Suatu hari, dihidangkan kepadanya makanan berbuka puasa. Ia berpuasa. Pandangannya jatuh pada hidangan yang menerbitkan selera makannya. Tetapi kemudian ia malah menangis:

“Mush’ab bin Umair gugur sebagai seorang syahid. Ia jauh lebih baik dari aku. Kafannya sehelai burdah; yang jika ditutupkan ke kepalanya, maka kelihatan kakinya. Jika ditutupkan kedua kakinya, terbukalah kepalanya.” Abdurrahman bin Auf berhenti sejenak. Dengan suara yang ditengahi isak, ia berkata:

“Hamzah jauh lebih baik daripadaku. Ia gugur sebagai syahid. Saat dikuburkan, hanya ada sehelai selendang baginya. Telah dihamparkannya untuk kami dunia ini seluas-luasnya. Telah diberikannya pula kepada kami hasil sebanyak-banyaknya. Aku yakin bahwa telah didahulukan pahala kebaikannya daripada pahala kami.”
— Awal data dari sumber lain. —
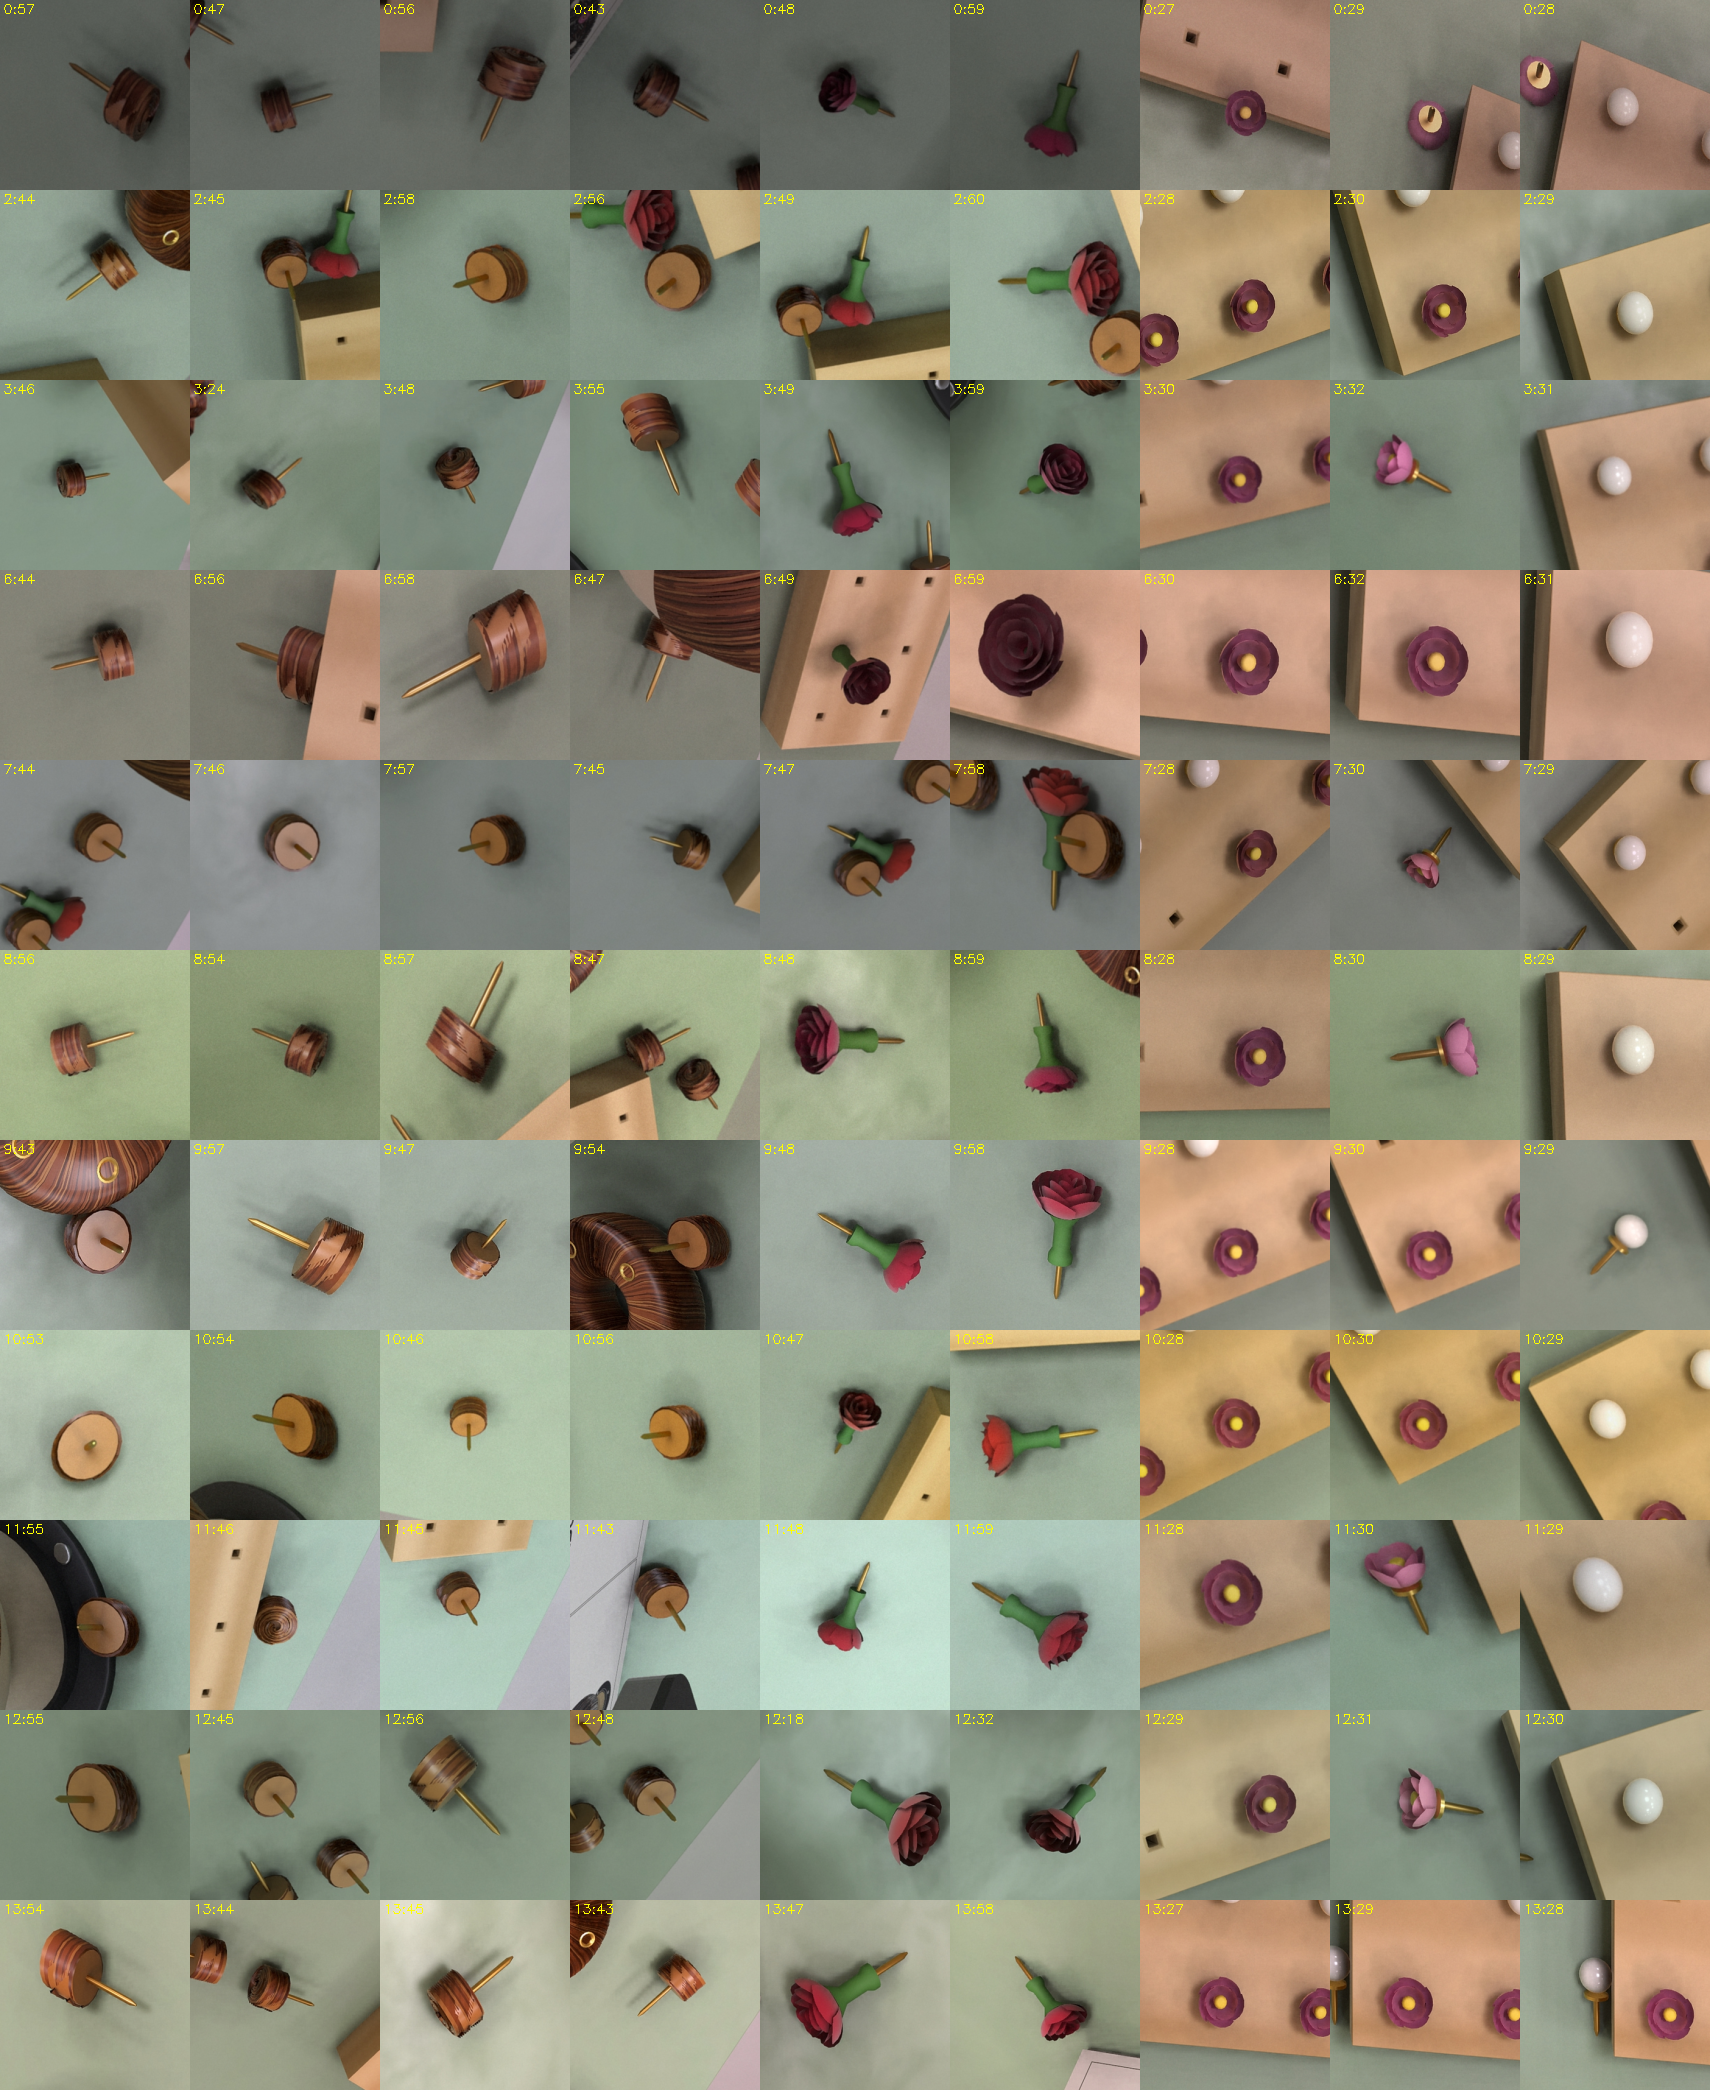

Abdurrahman bin Auf takut bahwa hartanya akan memberatkan dirinya di hadapan Allah. Ketakutan itu sering akhirnya menumpahkan air matanya. Padahal, ia tidak pernah mendapatkan harta yang haram sedikitpun.

Suatu hari, sebagian sahabat berkumpul di rumah Abdurrahman bin Auf. Mereka dijamu. Berbagai macam makanan diletakkan di hadapan mereka. Tiba-tiba ia menangis. Mereka heran dan bertanya kenapa menangis. Abdurrahman bin Auf tidak menjawab. Ia terus menangis tersedu-sedu. Kemudian Abdurrahman bin Auf menjawab,

“Rasulullah saw. sampai wafatnya, beliau berikut keluarganya belum pernah makan roti gandum sampai kenyang. Aku khawatir bila dipanjangkan usia tetapi tidak menambah kebaikan padaku?”

Perkataan Abdurrahman bin Auf membuat para sahabat ikut menangis. Mereka adalah orang-orang yang hatinya mudah tersentuh, dekat dengan Allah dan tak pernah berhenti mengharap ridha Allah.